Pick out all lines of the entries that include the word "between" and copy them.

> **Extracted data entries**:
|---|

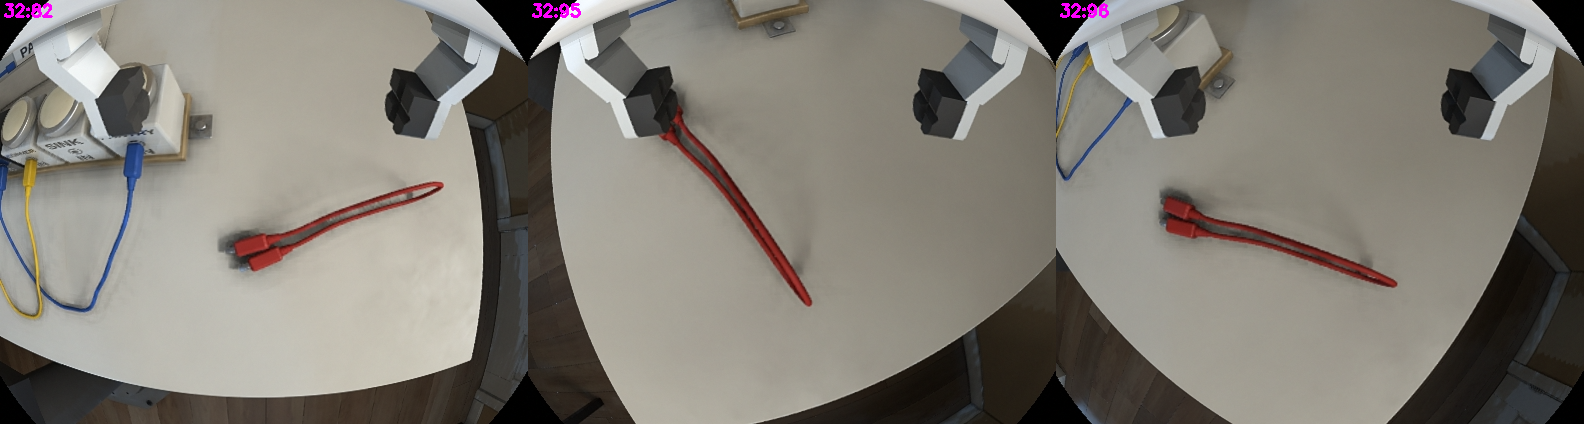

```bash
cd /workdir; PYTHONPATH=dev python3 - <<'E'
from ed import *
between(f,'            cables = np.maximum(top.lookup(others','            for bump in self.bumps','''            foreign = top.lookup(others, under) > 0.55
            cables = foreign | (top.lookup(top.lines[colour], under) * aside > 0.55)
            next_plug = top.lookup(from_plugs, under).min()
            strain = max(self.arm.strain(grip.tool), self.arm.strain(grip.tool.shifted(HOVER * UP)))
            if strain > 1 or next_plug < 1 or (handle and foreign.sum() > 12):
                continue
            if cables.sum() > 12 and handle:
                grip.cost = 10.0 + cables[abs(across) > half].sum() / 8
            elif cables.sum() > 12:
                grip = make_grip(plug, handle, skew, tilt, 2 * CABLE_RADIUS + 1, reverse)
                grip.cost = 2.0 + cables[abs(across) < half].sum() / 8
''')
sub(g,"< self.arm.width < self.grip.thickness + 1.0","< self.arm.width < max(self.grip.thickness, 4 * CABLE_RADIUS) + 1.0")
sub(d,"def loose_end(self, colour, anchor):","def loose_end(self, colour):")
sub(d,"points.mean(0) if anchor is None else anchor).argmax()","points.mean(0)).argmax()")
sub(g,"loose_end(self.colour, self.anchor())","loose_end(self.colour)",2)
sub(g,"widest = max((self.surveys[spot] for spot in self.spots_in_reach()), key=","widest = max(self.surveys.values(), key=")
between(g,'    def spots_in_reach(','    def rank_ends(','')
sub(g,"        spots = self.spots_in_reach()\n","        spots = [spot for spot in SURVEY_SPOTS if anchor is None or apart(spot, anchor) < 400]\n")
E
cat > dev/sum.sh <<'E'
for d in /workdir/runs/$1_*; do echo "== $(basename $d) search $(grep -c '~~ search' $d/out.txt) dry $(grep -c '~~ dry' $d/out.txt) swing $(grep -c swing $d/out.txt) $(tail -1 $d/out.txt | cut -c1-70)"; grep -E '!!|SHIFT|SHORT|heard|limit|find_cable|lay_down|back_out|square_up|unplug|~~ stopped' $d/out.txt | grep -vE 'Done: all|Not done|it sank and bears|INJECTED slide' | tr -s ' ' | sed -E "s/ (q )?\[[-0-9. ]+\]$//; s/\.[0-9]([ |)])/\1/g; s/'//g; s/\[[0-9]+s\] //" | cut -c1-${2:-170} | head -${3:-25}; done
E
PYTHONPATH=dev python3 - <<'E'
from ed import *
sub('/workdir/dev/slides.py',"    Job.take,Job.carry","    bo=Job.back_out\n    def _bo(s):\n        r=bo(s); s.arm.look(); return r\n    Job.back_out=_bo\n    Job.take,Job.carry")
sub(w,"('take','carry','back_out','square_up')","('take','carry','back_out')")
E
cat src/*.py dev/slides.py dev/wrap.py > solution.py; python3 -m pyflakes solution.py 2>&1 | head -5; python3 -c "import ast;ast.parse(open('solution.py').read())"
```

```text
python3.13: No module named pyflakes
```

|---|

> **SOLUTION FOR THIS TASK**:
between(f,'            cables = np.maximum(top.lookup(others','            for bump in self.bumps','''            foreign = top.lookup(others, under) > 0.55
between(g,'    def spots_in_reach(','    def rank_ends(','')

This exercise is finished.